Since bitcoin doesn’t pay dividends or interest, its price is driven entirely by supply and demand.

It seems likely that a lot of the demand has been from people hoping to benefit from future price rises rather than use bitcoin as a means of exchange. In other words it’s purely speculative.

In that regard cryptocurrency bears some resemblance to speculative bubbles we’ve seen in the past – most famously tulipomania in the 17th century, when a single tulip bulb changed hands for the equivalent of 10 years’ wages.

We certainly don’t understand the bitcoin price – except as a classic speculative mania. If that’s the case, predicting the point at which demand subsides and prices begin to fall is very difficult, if not impossible. That makes buy and sell decisions just as challenging.

Am I comfortable with the ups and the downs of bitcoin?

It’s easy to look at the bitcoin graph and see the ups. But don’t lose sight of the downs.

The most recent price increase means it’s barely a blip on the chart now, but between 17 December 2017 and 15 December 2018 the price of bitcoin fell from $19,783 to $3,195 – an 83.8% decline. It didn’t return to its 2017 high until December 2020. Bitcoin is certainly not a one-way bet.
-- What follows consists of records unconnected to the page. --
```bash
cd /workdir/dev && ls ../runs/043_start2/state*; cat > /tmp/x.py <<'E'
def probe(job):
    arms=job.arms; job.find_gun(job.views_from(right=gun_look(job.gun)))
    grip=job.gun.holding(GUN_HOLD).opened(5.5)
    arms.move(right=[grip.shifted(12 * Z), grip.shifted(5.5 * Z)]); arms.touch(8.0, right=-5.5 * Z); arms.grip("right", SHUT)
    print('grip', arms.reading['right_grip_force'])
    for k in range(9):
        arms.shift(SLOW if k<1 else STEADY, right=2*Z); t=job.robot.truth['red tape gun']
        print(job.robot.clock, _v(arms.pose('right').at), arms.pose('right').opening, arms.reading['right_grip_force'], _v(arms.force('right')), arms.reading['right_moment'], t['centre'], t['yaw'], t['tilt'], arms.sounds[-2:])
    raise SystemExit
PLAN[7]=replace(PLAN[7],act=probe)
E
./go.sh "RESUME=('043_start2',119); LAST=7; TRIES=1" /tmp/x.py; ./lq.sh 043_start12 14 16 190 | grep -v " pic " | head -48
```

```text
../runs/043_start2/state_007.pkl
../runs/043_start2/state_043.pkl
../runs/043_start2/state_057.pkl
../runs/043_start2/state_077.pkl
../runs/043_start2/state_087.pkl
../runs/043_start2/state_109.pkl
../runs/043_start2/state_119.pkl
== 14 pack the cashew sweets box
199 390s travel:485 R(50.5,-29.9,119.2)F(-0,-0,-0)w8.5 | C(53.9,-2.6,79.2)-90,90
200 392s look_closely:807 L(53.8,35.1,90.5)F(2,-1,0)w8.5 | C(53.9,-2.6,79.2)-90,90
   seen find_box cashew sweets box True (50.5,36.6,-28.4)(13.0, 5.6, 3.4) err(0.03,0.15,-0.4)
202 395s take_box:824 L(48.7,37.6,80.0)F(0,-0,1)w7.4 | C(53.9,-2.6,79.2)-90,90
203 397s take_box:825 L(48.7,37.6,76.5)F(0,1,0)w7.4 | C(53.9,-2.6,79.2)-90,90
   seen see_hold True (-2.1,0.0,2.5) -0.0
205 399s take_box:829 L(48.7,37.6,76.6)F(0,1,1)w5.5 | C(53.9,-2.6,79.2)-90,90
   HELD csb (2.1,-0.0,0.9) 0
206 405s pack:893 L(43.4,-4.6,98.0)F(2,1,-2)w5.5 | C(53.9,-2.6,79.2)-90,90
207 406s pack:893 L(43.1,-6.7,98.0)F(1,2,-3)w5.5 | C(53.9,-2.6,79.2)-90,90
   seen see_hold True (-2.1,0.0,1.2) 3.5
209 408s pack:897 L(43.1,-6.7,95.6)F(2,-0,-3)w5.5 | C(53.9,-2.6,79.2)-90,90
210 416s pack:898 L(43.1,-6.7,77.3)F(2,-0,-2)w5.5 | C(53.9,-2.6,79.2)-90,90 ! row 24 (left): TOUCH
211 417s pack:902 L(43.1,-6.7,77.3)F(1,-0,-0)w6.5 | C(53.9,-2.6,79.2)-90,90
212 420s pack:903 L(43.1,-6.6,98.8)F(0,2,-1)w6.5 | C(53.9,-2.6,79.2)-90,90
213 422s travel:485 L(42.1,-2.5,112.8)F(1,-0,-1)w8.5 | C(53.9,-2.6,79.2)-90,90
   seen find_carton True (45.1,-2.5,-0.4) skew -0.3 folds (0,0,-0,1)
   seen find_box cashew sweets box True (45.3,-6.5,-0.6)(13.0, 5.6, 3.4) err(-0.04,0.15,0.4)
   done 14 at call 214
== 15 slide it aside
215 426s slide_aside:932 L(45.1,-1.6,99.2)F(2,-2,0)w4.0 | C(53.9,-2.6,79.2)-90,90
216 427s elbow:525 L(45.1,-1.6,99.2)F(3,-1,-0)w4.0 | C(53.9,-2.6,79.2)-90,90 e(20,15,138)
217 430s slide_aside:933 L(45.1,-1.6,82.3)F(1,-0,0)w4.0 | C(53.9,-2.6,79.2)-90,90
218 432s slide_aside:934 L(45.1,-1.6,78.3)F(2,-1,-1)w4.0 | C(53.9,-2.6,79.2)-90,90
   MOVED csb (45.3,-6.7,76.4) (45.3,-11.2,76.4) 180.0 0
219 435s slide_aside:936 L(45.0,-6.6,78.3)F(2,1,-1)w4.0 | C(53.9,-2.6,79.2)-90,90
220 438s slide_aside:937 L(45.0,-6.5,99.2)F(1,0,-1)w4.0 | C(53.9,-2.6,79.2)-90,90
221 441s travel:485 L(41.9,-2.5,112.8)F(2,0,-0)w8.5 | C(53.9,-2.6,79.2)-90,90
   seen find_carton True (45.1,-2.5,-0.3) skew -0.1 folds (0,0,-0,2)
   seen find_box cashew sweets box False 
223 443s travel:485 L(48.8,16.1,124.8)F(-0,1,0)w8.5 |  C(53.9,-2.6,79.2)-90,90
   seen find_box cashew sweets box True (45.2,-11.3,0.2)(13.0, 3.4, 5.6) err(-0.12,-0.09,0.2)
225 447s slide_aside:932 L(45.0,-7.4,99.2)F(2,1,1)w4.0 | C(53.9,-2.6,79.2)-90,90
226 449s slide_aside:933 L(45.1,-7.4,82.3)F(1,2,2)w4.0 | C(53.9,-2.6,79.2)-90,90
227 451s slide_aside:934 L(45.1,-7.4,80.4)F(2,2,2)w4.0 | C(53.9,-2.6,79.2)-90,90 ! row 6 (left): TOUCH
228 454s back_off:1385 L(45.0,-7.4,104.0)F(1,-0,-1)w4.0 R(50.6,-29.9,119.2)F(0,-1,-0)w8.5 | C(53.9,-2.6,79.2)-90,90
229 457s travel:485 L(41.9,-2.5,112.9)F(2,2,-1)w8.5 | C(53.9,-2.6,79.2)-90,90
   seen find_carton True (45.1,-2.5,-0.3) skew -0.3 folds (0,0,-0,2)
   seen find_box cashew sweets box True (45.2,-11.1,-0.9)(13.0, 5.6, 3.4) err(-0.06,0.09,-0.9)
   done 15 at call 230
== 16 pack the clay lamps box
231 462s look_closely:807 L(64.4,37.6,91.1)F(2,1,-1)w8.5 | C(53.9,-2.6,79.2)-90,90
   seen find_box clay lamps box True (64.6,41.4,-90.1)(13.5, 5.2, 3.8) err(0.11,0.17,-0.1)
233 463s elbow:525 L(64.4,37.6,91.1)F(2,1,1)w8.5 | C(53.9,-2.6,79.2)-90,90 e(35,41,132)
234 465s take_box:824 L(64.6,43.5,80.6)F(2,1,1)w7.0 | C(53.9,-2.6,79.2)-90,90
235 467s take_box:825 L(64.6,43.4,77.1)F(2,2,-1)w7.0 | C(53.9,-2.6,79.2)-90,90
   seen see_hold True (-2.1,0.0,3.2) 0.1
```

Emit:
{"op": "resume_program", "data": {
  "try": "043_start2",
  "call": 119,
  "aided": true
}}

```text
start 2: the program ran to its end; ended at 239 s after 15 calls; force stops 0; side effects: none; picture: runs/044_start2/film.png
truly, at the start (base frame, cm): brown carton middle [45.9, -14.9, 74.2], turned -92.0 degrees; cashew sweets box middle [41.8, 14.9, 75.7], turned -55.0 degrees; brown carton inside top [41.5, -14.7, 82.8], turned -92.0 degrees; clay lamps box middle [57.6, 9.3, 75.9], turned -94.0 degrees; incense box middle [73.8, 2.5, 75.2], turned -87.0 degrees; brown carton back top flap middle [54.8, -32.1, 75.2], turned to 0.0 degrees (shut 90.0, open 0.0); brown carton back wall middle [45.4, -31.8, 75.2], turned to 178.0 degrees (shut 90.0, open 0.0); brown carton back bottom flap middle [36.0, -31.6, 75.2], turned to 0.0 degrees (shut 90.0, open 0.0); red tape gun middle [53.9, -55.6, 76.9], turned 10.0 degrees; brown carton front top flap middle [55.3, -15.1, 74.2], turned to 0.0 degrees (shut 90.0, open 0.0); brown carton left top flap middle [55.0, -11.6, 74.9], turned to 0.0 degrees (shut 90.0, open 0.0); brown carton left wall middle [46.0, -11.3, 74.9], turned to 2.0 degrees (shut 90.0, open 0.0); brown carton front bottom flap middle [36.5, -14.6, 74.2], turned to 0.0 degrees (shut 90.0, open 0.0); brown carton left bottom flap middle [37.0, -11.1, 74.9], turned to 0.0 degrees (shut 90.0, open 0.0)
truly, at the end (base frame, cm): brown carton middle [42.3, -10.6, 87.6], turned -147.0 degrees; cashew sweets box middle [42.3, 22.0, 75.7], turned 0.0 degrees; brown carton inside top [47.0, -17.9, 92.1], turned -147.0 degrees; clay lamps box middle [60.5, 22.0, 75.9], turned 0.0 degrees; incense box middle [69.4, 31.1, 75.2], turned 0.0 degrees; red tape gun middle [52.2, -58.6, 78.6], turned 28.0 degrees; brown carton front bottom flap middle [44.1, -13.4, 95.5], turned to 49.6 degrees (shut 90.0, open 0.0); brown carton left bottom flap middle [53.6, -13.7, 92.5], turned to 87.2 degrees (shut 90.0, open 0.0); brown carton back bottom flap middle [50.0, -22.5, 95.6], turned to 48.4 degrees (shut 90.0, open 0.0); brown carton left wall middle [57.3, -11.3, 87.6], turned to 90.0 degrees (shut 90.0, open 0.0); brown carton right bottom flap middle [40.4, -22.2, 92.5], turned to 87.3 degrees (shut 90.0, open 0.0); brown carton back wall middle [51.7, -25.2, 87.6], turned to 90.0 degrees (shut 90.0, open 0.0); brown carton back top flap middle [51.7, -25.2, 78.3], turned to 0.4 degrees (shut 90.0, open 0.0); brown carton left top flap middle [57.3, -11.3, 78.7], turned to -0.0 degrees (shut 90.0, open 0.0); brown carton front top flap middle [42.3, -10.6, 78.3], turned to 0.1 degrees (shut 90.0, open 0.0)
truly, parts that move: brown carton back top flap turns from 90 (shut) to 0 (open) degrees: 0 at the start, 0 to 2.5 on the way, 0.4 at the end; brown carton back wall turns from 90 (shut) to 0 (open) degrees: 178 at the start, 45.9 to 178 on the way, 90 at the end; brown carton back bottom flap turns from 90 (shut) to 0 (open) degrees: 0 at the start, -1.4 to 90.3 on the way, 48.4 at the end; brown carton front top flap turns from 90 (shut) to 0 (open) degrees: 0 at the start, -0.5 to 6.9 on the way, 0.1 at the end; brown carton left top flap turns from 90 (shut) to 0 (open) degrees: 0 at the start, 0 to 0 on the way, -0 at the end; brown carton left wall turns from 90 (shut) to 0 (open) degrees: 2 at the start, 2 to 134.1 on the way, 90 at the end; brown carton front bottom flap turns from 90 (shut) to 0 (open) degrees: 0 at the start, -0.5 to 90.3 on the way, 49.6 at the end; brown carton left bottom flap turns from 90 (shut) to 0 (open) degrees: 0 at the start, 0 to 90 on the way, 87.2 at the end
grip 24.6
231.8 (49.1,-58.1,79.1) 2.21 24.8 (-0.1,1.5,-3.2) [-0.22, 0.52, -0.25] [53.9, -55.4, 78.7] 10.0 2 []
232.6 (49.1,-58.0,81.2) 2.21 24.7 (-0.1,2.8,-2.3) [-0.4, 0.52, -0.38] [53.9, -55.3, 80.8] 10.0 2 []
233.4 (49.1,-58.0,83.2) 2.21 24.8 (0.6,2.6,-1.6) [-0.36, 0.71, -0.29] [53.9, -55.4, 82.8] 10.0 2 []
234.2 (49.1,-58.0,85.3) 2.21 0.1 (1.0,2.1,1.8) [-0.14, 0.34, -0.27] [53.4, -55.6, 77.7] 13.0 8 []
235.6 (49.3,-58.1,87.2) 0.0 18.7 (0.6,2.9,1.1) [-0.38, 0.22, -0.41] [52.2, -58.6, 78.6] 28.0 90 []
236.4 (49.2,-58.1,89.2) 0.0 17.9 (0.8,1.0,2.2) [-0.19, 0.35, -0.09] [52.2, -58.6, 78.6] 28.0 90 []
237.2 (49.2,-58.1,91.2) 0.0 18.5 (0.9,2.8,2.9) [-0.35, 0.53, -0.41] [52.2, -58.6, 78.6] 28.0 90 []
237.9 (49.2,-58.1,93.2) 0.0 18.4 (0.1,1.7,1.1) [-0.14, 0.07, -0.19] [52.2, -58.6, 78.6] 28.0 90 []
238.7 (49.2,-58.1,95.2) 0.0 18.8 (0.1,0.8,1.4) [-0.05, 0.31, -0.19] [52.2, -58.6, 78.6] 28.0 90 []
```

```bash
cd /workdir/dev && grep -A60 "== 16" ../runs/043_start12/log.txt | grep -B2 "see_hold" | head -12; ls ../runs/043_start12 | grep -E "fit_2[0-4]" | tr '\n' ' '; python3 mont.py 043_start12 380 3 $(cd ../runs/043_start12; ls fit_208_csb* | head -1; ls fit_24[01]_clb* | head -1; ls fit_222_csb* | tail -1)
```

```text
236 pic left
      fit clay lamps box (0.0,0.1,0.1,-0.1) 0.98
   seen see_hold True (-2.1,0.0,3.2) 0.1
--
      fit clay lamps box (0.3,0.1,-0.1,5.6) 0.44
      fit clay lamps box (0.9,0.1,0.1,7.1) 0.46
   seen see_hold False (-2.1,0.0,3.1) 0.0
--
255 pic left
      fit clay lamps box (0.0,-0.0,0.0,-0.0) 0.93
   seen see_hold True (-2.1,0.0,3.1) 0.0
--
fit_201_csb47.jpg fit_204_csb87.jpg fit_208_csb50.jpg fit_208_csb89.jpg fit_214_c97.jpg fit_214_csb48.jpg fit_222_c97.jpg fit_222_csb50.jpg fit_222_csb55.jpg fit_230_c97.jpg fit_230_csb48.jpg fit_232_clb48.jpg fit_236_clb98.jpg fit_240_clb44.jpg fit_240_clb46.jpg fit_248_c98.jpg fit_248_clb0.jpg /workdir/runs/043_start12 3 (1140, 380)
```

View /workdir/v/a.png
Bitcoin has also been very volatile. Daily swings of 10% or more, up and down, are not uncommon. It’s worth asking yourself how you would feel if you lost 20% or even 50% of your money in a matter of days, because this is perfectly possible.

These price swings happen because there’s no widely accepted way to value bitcoin. Unlike shares, bonds or cash accounts, bitcoin doesn’t pay dividends or interest. With no underlying ‘value’, price is driven only by the interaction of supply and demand. From a purely theoretical point of view, a price tag of $2 makes as much sense as $200,000.
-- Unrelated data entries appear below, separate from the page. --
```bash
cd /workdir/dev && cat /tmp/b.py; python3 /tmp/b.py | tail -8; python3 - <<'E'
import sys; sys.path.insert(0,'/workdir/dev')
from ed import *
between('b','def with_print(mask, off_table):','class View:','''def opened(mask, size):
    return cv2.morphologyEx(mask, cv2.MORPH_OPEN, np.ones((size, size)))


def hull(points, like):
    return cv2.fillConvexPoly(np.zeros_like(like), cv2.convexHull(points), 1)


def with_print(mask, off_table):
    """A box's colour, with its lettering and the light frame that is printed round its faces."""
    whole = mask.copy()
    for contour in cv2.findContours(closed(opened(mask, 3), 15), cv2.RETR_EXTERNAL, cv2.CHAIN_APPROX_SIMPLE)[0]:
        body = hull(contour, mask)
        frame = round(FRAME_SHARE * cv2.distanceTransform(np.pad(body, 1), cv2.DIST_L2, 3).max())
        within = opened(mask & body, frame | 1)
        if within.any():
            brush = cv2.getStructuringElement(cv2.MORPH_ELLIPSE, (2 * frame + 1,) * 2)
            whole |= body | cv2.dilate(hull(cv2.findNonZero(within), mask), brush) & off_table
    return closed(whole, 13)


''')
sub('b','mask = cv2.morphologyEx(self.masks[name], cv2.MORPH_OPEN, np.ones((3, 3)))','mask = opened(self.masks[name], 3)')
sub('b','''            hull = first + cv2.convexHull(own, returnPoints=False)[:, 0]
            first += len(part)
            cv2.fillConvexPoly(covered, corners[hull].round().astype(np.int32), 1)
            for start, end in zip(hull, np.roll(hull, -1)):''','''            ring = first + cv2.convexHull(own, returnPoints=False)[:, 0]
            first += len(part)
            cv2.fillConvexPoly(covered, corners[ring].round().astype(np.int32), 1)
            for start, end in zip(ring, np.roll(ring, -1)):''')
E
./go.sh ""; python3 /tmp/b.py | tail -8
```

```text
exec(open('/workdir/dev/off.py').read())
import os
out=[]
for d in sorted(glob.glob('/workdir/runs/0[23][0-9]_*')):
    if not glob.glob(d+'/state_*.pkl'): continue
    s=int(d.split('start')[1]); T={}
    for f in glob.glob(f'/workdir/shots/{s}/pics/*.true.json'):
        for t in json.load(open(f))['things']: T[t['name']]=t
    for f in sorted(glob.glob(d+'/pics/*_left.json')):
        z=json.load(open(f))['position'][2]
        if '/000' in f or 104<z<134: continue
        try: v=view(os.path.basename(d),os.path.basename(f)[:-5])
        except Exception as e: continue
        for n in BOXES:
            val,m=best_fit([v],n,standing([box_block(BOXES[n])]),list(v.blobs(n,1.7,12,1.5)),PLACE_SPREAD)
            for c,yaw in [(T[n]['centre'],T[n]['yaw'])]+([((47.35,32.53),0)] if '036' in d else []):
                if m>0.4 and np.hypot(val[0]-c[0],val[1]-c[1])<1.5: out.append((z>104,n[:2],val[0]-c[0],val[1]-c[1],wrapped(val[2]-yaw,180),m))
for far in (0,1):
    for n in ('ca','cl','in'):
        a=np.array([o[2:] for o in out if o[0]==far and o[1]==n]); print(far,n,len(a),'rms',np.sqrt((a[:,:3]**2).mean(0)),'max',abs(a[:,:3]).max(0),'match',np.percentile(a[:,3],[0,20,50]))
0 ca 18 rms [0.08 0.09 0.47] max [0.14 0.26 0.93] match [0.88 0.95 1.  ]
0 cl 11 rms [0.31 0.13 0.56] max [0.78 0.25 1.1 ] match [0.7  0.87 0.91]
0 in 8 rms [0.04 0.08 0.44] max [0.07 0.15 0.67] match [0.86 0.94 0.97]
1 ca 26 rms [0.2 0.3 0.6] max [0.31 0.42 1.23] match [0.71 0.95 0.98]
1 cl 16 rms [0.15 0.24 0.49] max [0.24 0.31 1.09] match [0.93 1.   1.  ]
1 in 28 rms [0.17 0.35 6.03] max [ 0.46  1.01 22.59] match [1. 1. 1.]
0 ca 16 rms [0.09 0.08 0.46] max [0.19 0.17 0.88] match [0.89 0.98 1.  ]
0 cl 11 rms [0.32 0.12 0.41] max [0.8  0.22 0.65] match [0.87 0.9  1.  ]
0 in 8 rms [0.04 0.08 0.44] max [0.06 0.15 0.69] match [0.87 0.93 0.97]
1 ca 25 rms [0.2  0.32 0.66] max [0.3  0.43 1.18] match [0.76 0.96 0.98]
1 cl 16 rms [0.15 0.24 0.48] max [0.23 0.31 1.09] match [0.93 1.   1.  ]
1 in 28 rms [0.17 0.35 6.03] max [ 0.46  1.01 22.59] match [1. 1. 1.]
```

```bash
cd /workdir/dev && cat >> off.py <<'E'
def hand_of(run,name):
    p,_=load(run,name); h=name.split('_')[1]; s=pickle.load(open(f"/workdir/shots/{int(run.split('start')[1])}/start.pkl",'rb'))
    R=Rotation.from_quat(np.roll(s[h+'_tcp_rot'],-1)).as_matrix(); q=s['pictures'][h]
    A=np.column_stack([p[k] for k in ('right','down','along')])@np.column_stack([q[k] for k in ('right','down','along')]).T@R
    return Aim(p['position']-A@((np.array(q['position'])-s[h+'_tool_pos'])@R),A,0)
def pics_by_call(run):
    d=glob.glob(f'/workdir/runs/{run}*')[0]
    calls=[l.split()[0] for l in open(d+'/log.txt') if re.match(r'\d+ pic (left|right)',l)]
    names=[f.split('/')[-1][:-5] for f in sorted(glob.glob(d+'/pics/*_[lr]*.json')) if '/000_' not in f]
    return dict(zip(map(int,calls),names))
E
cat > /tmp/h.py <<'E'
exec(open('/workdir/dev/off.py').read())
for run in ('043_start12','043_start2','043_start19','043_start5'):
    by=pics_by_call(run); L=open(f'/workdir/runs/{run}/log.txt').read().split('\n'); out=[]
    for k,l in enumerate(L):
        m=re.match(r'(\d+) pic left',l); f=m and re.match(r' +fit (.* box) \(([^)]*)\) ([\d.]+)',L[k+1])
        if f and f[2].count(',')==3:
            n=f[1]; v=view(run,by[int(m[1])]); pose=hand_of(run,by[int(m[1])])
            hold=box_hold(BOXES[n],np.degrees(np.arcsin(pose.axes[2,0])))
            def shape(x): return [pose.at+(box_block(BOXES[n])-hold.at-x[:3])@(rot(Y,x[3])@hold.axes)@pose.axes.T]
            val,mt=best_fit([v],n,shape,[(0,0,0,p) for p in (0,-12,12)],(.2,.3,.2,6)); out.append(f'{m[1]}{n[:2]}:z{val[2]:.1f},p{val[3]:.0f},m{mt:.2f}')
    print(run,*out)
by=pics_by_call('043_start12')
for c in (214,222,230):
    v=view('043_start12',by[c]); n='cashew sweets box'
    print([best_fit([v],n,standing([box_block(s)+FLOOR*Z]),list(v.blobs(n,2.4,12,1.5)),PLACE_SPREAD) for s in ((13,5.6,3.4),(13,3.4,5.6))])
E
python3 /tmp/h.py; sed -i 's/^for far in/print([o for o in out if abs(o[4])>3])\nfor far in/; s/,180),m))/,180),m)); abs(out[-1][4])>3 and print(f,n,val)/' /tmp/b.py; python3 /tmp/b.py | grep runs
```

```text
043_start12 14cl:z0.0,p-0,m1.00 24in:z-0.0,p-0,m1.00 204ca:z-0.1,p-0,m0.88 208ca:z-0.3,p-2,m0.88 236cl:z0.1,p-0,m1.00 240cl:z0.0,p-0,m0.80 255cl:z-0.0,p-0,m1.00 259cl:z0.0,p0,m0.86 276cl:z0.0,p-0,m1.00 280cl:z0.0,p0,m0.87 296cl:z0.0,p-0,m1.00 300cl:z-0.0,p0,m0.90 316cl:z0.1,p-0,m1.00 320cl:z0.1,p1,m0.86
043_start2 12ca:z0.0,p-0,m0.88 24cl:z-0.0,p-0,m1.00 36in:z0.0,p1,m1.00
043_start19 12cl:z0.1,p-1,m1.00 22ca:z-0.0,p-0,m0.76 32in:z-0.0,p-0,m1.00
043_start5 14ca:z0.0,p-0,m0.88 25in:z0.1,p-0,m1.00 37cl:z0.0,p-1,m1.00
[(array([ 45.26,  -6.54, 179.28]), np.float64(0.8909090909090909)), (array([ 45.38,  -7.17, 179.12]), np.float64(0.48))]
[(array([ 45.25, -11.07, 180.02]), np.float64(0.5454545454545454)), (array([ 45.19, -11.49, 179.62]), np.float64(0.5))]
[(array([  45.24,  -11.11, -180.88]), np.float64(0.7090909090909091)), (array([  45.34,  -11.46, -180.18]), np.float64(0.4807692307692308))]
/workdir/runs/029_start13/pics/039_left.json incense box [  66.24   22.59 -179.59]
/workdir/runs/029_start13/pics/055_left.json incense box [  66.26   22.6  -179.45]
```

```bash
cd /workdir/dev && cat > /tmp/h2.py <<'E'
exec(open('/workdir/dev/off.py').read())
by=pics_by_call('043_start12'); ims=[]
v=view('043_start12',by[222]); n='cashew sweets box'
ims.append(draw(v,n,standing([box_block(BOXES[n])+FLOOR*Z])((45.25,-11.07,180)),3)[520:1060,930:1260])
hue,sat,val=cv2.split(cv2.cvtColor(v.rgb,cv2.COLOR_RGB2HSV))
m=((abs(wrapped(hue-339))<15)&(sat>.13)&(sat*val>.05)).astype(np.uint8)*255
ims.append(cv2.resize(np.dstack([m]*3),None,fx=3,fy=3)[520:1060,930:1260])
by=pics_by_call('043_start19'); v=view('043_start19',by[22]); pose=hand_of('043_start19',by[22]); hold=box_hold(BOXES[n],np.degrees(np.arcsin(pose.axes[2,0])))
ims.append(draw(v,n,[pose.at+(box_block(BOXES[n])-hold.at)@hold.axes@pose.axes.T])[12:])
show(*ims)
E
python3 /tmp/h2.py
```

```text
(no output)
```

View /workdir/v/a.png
The Financial Conduct Authority (FCA) – responsible for regulating financial services firms in the UK – recently said that cryptocurrencies “have no reliable basis for valuation” and that’s a view we wholeheartedly support.

That makes bitcoin a speculative bet rather than an investment in the conventional sense. It’s important not to confuse the two.

Is there a way to invest in bitcoin that works for me?

There are several different ways to invest in bitcoin. However, it’s important to be aware of the risks associated with each.

The most obvious way to invest is to buy the currency directly. However, that makes individual investors responsible for the security of their bitcoin – since the key is stored on your computer.

There have been lots of examples of hackers stealing keys from bitcoin exchanges and miners. With the increasing value of bitcoin, individual investors are becoming more attractive targets, especially as they lack the sophisticated internet security of large companies.

Again the FCA has actively warned about the “prevalence of market abuse and financial crime” in the market. Crucially, because cryptocurrencies are unregulated those who buy them cannot apply to financial regulators for help should something go wrong – either in terms of compensation or to take action against mis-selling.

We also have worries about liquidity.

This is the ability to change investments back into cash when you want too. Over the last year it’s been common for less than $200m of bitcoin to be traded worldwide in a given day. By comparison $6bn of Microsoft shares can trade in a day. This means in a big sell off you could struggle to find a buyer for your bitcoin, leaving you stuck with it even as the price tumbles.

Where does that leave bitcoin?

Given how difficult it is to value bitcoin, it’s almost impossible to make a call on the current price or its future direction.

However, cryptocurrencies in general are clearly subject to their own risks, over and above those of more mainstream investments. It’s important investors are aware of them.

As with any highly speculative investment, if you do decide to invest we would suggest that cryptocurrency shouldn’t make up more than a very small proportion of your total portfolio. Nor should you invest any money you can’t afford to lose.

Ultimately, we think the FCA sum it up nicely. “If consumers invest in these types of product, they should be prepared to lose all their money.”